It’s an all-too-familiar scenario: The Acme Pen Co. launches a 2021 special-edition fountain pen, and produces a quantity of 15,000. A national retailer, Johnson Pen Co., has priority with Acme and orders 12,000 pens. Michigan-based Pen-Set is also interested and orders 5,000 pens, but Acme is only able to supply the remaining 3,000.
By the end of the year, Johnson only sells 10,000 pens and returns 2,000. Acme later notices that Johnson also ordered too many limited-edition pens last year, and regrets not collaborating with them on their promotion plans for this year.
The COVID-19 pandemic this year has triggered several articles on the importance of setting up collaborative arrangements with business partners. They stress the importance of collaboration as part of implementing key planning techniques such as integrated business planning (IBP), sales and operations planning (S&OP), demand-driven materials requirement planning and, of course, collaborative planning, forecasting and replenishment (CPFR). Having so many planning models to choose from can be quite confusing in situations where there’s limited budget to implement new collaborative capabilities with business partners. How do you know when a collaborative tool will benefit your supply chain environment?

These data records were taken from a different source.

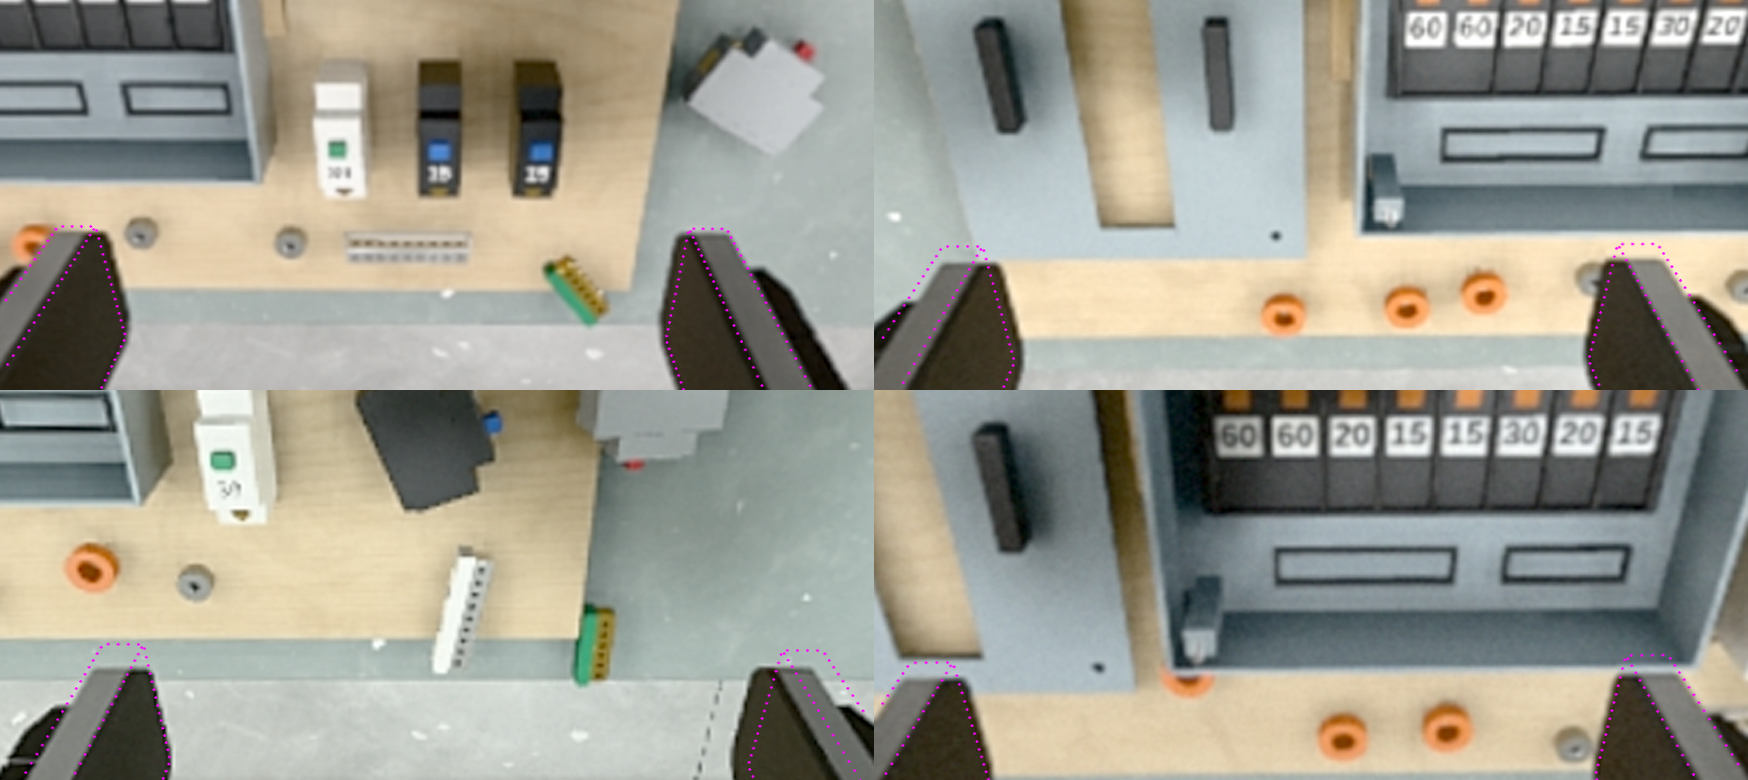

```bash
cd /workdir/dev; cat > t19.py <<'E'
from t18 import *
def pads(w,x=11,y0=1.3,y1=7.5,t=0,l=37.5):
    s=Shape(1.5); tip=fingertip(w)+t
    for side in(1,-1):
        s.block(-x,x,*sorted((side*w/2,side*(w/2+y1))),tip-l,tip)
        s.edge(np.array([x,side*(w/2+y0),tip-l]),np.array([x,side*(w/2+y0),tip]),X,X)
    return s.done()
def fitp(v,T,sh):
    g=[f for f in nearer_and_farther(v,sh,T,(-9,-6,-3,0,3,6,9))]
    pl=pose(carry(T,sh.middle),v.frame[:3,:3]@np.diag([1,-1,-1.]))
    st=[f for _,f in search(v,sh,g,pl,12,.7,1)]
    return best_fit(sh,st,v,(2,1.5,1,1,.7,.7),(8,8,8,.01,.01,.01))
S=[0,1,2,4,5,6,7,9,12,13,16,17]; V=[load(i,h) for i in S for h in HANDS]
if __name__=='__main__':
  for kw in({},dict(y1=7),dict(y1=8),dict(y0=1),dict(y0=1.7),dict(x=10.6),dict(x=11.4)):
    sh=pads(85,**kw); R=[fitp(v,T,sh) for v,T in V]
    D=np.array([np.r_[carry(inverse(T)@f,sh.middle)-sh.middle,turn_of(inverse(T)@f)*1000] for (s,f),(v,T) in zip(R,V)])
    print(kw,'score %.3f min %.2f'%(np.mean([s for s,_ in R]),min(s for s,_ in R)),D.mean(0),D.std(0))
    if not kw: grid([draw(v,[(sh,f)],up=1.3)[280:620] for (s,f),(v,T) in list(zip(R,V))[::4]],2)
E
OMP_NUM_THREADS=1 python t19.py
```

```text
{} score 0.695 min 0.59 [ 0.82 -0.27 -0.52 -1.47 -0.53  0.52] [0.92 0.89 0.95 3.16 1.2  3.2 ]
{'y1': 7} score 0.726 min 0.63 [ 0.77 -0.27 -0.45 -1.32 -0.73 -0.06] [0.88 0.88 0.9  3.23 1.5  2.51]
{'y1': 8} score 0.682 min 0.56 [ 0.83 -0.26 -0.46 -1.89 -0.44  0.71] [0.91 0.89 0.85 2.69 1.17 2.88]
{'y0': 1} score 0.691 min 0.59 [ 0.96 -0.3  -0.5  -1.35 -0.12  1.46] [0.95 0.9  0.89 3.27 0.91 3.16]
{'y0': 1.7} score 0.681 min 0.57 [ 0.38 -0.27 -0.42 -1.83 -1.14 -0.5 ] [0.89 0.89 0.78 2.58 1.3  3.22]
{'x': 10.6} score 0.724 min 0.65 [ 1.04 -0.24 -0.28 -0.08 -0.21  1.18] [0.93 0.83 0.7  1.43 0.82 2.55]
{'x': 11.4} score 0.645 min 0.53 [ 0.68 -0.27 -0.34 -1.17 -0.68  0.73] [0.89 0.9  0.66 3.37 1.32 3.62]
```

Certain business environments can benefit significantly from the development of a collaborative solution. Here are some examples.
Manufacturer and Retailer
In the mid-90s, many manufacturers began implementing CPFR with key retailer partners. It called for sharing the sales forecast between the manufacturer and retailer (or distributor). They exchange views on what might influence discrepancies in the forecast. The parties then agree on any adjustments to be made, and allow the forecast to become actual future order quantities. This allows the manufacturer to have a more accurate demand forecast, while giving the retailer more confidence that future orders will be fulfilled on time and in full. Companies should consider implementing CPFR when:
- There are frequent product changes (short product lifecycles) that increase risk of excessive channel inventory.
- Retailers have frequent promotions. The manufacturer and retailer can review historical data and promotional events to align on future order quantities for promotions.
- There is limited inventory, and demand will likely exceed supply in the short term.
Manufacturer and 3PL
Most major manufacturers have implemented capabilities to collaborate with their respective third-party logistics (3PL) providers, accessing virtual warehouses in their enterprise resource planning (ERP) environments. When working with 3PL, it’s important to ensure inventory accuracy for financial reporting. Collaborating with 3PLs is especially relevant when:
- Customers have extremely tight requirements for time-definite delivery windows.
- Stock is frequently transported between warehouses. For example, better collaboration with 3PLs will resolve issues where the physical goods receipt occurred, but the transaction isn’t reflected in the system.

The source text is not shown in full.